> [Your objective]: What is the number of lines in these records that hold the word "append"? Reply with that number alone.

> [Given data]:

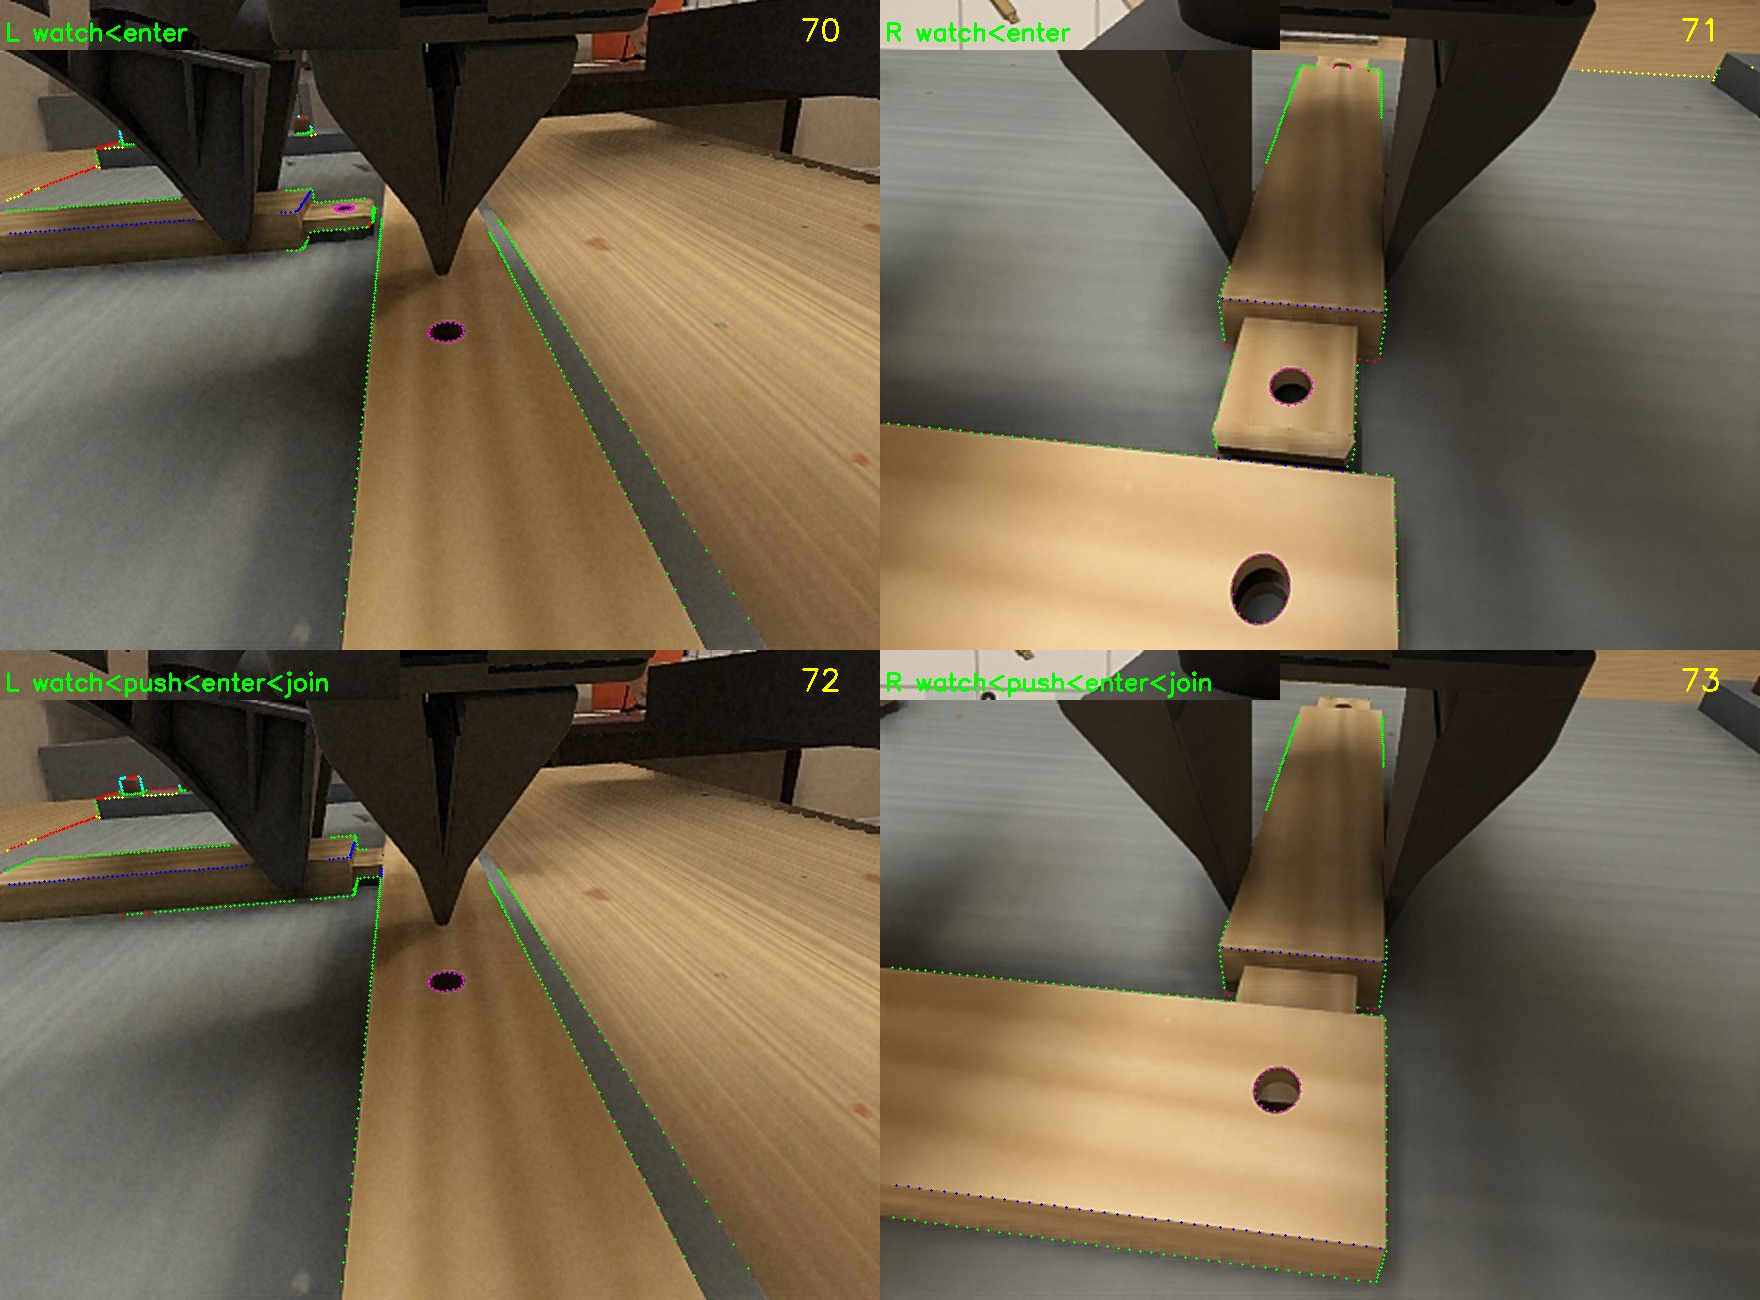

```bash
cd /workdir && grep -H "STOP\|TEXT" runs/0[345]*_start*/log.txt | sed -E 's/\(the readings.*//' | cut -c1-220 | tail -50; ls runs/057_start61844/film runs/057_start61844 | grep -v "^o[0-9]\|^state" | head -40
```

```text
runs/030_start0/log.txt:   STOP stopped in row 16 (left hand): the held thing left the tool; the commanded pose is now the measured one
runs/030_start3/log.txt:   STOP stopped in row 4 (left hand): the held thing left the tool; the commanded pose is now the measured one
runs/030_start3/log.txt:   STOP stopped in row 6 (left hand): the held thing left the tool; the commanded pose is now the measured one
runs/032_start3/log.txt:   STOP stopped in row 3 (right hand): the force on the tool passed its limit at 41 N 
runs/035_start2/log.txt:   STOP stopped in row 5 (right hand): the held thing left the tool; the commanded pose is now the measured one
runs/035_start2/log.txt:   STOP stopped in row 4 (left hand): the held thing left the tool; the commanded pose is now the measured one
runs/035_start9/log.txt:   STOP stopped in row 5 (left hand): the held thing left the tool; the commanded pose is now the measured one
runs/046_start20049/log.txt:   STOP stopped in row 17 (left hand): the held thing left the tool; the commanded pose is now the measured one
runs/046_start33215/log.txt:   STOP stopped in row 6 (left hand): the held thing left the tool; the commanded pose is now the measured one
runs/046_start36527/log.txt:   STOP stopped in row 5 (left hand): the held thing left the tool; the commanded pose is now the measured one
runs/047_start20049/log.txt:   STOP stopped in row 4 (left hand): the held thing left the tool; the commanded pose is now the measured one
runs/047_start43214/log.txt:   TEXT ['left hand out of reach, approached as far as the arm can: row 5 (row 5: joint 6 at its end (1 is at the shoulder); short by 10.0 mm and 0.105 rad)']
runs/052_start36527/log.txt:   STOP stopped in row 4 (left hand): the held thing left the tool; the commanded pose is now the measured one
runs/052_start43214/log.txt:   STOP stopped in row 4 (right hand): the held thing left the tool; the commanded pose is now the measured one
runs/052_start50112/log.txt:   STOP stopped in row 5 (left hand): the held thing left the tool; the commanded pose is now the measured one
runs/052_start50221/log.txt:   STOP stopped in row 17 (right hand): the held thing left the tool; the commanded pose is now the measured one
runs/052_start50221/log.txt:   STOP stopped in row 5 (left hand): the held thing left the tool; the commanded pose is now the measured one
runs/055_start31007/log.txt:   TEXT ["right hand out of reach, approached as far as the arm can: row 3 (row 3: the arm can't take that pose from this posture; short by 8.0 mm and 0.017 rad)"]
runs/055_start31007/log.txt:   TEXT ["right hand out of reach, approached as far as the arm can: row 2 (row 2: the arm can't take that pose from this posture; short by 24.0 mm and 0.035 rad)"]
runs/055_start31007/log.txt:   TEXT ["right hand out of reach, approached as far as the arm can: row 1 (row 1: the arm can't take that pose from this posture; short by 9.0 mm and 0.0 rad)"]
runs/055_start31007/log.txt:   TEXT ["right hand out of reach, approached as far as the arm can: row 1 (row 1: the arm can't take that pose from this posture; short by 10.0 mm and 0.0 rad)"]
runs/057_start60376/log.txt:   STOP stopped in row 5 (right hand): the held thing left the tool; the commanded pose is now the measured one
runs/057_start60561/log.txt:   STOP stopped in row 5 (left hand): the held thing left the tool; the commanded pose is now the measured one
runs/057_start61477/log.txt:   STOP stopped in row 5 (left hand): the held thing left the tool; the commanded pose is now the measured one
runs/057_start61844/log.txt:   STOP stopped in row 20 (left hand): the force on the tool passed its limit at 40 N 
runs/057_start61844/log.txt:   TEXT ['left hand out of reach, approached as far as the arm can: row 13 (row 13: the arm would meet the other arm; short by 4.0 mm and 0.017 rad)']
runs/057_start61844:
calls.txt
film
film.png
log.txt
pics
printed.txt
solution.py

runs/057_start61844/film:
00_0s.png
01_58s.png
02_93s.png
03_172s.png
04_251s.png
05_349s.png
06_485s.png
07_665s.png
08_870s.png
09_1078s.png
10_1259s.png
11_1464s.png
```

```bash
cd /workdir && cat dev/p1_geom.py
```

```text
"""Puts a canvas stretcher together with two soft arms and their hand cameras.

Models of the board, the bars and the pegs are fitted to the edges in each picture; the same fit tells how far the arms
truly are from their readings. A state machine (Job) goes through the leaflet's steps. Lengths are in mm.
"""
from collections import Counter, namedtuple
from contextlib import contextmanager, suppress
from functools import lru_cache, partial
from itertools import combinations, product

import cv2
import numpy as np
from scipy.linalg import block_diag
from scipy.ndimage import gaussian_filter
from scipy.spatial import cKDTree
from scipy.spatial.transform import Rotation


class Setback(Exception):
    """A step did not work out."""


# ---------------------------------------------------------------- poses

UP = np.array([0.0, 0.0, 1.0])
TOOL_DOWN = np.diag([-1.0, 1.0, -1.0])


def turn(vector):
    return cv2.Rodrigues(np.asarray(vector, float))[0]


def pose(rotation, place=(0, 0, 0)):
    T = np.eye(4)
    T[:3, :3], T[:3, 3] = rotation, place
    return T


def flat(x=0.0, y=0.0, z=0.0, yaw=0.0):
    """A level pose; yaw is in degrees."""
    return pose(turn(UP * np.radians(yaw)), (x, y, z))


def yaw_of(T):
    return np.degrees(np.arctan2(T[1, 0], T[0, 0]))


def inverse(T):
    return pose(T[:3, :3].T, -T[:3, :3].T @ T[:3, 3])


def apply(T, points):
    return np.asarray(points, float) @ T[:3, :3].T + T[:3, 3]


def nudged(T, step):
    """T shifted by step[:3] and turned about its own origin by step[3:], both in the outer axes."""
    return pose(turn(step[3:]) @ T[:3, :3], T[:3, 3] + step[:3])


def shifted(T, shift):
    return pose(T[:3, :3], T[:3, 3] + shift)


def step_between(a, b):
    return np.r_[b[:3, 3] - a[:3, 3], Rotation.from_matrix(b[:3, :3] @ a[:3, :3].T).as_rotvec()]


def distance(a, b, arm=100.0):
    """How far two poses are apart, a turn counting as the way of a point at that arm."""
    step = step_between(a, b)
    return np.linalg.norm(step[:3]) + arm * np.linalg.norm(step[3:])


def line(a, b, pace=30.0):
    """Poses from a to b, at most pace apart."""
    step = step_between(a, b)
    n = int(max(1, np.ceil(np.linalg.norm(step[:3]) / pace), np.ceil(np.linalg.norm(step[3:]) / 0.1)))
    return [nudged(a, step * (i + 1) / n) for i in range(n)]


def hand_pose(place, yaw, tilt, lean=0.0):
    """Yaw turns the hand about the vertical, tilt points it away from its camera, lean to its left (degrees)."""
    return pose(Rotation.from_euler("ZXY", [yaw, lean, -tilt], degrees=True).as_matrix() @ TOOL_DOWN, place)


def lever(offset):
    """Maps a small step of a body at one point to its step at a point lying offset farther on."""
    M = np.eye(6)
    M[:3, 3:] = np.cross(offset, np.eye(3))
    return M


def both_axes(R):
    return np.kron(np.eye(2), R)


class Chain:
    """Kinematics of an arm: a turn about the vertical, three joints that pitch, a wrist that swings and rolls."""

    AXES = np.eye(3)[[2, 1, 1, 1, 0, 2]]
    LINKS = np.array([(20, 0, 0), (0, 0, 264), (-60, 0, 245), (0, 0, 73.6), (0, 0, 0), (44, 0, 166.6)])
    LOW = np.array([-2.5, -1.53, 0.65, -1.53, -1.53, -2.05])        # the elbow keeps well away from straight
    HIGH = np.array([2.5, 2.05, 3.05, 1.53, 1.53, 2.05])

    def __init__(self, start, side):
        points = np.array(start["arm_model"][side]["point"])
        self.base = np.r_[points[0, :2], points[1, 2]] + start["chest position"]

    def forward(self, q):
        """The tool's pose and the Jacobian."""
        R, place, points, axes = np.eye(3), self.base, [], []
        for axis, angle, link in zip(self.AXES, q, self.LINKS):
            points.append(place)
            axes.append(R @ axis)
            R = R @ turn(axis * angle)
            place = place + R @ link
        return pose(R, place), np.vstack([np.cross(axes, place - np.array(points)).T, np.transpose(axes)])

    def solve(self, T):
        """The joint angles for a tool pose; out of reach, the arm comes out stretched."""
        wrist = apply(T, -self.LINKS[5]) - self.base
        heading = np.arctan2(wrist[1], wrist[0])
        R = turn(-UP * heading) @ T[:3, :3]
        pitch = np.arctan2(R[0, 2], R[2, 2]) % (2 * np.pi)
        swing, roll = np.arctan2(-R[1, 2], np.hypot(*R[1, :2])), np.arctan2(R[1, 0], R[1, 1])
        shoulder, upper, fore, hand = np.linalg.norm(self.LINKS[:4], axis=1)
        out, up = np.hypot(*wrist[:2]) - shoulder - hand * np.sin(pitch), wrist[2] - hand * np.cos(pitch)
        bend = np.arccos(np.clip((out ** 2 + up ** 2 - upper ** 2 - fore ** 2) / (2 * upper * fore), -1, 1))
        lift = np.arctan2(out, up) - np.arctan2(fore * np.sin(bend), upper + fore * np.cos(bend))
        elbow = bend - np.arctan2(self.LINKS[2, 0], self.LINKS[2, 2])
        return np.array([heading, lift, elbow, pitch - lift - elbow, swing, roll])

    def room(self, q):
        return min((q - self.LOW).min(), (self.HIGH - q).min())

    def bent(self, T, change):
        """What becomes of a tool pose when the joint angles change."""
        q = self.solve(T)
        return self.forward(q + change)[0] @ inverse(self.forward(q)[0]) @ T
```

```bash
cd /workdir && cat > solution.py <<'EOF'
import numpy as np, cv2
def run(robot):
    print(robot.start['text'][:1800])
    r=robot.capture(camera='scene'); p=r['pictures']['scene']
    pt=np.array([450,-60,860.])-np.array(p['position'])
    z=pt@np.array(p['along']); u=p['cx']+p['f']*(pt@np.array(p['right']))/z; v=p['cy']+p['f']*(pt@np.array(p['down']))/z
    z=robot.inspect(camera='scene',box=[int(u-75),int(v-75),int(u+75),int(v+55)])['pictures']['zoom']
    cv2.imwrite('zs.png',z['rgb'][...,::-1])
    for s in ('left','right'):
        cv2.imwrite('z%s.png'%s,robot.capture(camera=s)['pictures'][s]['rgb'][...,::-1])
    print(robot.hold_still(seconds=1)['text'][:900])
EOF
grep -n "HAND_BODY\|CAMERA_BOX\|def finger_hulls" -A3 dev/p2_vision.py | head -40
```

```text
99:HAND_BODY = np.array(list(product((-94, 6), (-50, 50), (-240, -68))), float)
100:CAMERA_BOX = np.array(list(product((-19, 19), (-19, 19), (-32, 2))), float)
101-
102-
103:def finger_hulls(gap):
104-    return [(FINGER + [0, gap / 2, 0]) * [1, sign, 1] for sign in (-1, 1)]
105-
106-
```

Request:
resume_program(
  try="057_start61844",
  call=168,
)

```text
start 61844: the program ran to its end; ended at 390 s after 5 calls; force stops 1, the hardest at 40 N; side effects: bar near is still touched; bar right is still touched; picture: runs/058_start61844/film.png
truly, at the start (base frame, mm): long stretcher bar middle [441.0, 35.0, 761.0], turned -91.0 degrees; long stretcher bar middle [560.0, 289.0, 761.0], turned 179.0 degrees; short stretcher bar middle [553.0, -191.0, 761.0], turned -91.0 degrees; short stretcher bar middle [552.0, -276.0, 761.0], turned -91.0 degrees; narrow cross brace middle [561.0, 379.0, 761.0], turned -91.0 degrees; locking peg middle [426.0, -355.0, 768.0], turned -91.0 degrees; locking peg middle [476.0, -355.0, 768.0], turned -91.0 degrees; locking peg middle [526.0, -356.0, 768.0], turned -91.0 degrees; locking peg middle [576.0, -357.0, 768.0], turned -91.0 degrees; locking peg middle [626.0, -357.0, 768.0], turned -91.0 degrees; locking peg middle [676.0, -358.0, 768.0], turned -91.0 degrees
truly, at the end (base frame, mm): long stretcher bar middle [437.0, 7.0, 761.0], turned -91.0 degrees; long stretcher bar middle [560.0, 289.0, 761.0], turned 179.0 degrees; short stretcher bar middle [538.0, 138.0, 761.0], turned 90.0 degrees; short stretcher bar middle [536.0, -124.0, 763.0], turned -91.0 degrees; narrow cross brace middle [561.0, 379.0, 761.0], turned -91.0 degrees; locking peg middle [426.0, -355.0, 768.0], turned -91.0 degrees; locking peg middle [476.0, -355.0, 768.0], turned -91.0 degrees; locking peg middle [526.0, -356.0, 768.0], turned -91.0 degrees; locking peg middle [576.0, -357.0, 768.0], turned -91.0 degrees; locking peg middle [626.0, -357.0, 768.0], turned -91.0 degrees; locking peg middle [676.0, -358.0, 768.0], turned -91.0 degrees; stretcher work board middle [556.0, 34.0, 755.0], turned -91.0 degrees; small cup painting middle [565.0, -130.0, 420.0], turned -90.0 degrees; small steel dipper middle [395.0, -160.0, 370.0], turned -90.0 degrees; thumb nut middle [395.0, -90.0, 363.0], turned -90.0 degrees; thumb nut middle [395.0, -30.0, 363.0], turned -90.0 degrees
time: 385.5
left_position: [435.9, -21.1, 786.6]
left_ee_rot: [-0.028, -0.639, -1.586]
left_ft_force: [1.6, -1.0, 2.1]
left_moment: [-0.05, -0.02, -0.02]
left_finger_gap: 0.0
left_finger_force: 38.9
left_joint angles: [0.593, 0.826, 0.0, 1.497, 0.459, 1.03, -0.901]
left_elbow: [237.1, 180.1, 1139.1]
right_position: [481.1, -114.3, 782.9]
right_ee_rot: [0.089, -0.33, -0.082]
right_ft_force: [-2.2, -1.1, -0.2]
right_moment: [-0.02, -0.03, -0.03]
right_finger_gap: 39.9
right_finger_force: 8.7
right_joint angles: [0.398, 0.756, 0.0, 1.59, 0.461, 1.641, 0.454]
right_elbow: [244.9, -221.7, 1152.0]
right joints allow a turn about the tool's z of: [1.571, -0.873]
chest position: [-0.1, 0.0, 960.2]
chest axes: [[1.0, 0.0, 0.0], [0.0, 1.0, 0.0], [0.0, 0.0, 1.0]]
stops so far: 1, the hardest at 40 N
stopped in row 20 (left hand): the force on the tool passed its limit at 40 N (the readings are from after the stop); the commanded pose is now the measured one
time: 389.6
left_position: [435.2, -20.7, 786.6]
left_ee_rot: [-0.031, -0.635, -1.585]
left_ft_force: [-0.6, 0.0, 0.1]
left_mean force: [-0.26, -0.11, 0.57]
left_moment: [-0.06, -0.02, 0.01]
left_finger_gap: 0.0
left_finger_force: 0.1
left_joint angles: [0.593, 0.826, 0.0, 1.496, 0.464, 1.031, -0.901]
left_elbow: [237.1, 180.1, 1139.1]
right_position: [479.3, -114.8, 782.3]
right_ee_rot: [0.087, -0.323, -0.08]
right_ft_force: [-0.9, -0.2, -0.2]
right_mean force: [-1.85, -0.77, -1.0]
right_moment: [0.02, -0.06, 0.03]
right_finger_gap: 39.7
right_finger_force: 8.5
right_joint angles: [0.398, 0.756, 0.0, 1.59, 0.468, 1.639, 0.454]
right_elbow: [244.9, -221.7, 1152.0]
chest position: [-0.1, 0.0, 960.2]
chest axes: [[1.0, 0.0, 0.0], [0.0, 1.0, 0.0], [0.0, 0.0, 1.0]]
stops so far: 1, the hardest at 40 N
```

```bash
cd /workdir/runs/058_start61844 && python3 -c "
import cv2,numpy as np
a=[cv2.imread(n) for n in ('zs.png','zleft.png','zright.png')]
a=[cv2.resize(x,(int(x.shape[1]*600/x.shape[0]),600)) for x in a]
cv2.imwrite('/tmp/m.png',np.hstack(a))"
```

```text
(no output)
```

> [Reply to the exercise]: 2